A História do Meteorito de Porangaba

sábado, 14 de janeiro de 2023

Registros do Meteoro no Facebook

Logo após a inauguração de um novo ano, noticias sobre um intenso meteoro diurno avistado em várias cidades do interior do estado de São Paulo começaram a ser vinculadas em grupos de noticias do Facebook.
 
No dia 9 de janeiro de 2015, o Sr. Ivan Fiuza, aficionado por aviação, estava procurando por planadores na varanda de sua residência na direção de um aeroclube próxima à cidade de Tatuí onde mora. Nesta posição privilegiada e por uma coincidência incrível estava justamente olhando na região do céu na qual o meteoro faria todo o seu trajeto. Rapidamente com o intuito de registrar esse evento ele adentra a sua residência para pegar a câmera fotográfica e na sua cabeça surge a recordação do famoso e intenso evento que ocorreu na Rússia em Chelyabinsk e mentalmente se prepara para ouvir o barulho da onda de choque que chega em aproximadamente um minuto depois.
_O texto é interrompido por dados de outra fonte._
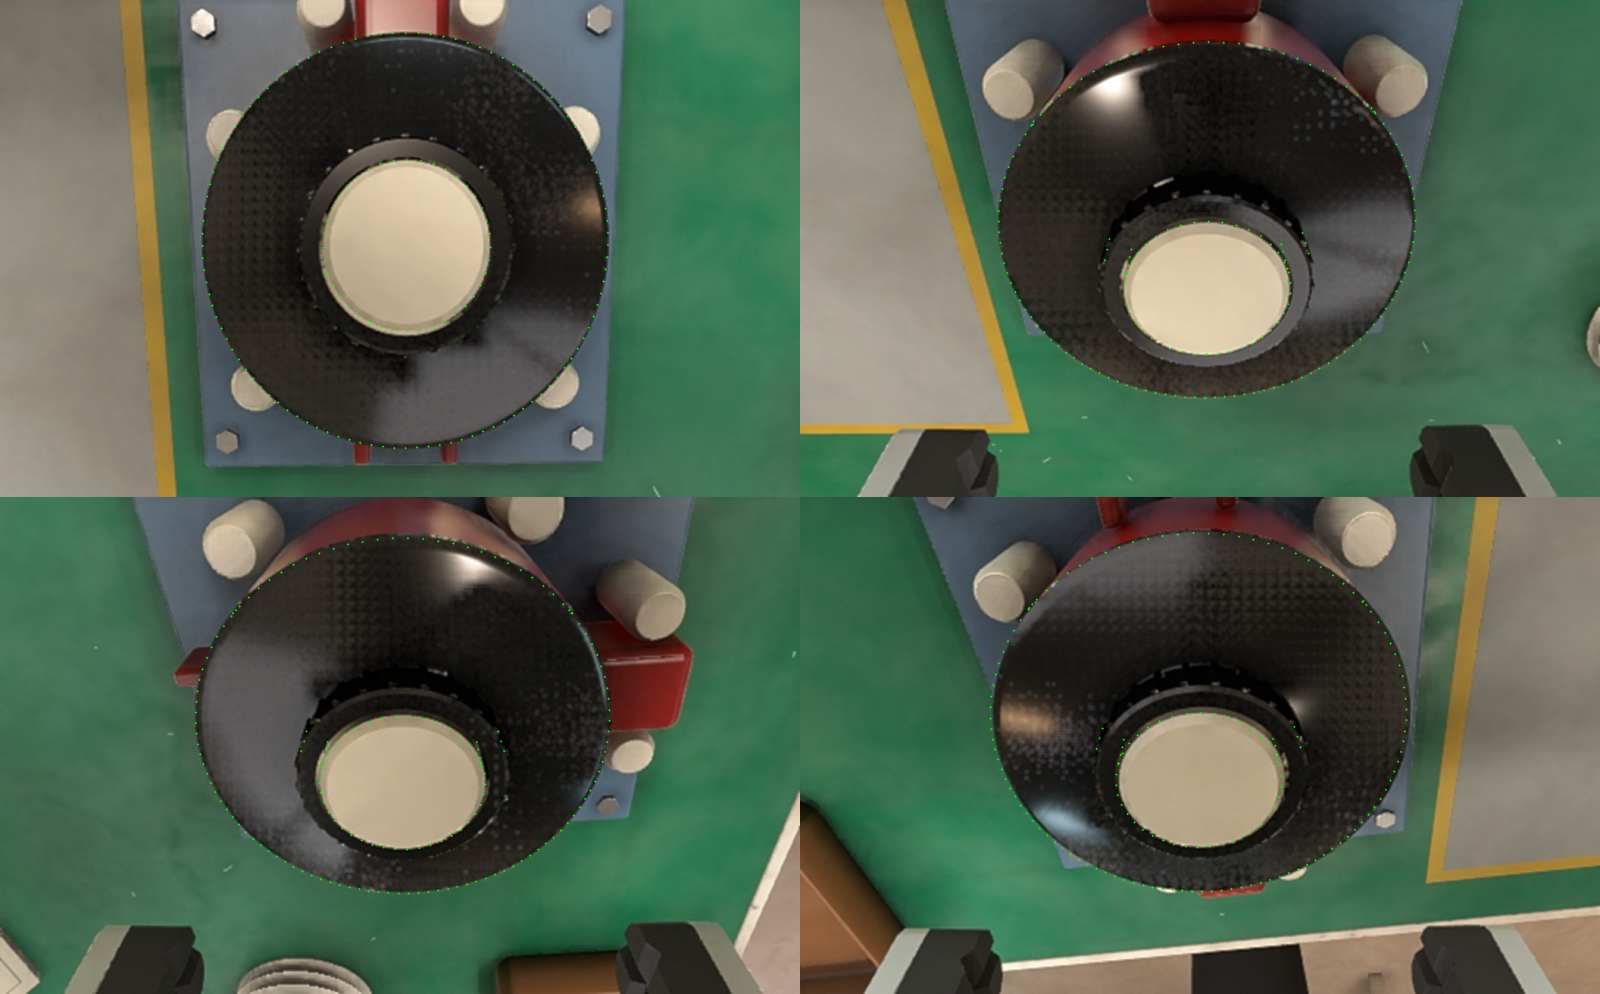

Ivan consegue registrar a parte final da esteira de fumaça do meteoro com alguma fraca indicação de orientação, uma vez que o vento já estava dispersando a fumaça e mudando levemente a inclinação da esteira. Maravilhado com o evento e querendo compartilhar a experiencia ele posta em seu facebook um relato do acontecido juntamente com fotos da fumaça gerada pelo meteoro.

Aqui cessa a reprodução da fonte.